The Golden Bullet

By Lauren Hoskin

The debate on genetic modification has been long and enduring. Some believe it could be the answer to dwindling resources and rising populations whilst others believe it poses new political threats and agricultural nightmares. However, whilst people in developed nations sit and discuss these issues, millions of people in less fortunate countries are dying of potentially preventable malnutrition.
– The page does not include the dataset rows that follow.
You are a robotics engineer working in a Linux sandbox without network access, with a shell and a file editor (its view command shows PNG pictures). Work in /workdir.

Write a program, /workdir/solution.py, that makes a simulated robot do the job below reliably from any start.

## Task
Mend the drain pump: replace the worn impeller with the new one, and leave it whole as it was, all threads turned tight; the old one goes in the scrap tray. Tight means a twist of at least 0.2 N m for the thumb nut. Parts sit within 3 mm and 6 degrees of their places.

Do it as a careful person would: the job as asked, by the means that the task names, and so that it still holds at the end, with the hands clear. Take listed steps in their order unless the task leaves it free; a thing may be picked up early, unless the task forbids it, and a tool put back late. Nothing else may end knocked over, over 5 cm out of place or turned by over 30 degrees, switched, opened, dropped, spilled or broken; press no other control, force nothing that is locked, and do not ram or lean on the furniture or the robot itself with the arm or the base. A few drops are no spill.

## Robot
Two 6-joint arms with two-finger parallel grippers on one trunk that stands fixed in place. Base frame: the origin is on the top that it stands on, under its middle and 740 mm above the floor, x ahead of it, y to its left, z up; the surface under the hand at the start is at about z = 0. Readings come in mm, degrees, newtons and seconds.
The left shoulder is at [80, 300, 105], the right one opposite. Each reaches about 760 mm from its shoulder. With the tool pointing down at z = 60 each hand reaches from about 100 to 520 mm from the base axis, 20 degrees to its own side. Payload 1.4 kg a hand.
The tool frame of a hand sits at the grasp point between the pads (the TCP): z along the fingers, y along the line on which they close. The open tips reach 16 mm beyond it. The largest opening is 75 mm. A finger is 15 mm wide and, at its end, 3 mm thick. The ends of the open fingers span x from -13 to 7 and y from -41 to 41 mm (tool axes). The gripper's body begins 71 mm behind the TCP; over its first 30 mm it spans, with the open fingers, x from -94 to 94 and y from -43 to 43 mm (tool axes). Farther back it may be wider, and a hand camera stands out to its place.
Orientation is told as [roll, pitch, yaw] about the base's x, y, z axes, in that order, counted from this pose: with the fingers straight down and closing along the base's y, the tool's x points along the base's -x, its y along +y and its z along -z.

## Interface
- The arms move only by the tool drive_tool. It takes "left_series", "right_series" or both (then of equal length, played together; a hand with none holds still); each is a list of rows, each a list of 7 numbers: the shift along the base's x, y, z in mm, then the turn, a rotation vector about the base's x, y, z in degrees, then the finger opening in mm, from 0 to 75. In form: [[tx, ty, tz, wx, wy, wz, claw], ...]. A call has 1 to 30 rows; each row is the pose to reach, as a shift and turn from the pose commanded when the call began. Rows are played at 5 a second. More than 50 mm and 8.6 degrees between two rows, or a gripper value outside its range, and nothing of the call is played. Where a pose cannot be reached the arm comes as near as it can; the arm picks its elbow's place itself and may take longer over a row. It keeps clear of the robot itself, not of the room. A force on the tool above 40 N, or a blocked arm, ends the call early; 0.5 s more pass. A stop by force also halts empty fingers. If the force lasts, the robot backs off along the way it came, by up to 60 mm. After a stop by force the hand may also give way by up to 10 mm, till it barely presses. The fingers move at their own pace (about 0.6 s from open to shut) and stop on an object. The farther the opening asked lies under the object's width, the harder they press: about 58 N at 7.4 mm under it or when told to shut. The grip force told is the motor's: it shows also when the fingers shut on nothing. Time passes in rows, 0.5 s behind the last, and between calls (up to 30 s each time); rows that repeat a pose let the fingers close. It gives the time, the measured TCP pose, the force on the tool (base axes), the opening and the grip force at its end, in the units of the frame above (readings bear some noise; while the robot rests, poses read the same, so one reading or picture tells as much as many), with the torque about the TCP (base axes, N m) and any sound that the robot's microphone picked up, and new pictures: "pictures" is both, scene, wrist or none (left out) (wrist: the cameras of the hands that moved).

One such form of malnutrition is vitamin A deficiency. Vitamin A is a vital nutrient, used in the production of red blood cells, immune cell activity, skeletal growth and fertility, as well as being used in the retina of the eye to form the pigment Rhodopsin. This special compound is essential to the absorption of light and hence our ability to see. However, going blind due to vitamin A deficiency could be just a precursor to numerous other fatal diseases. Many foods are rich in vitamin A, including some fruit and vegetables, eggs, cheeses and meats. The problem lies in that many people in poorer countries are not able to afford these foods, and are forced to rely on nutrient-deficit diets that mainly consist of only rice. An estimated 250 million pre-school children are currently vitamin A deficient, making this potentially preventable disease a serious health concern in 26 countries across Asia, Africa and Latin America.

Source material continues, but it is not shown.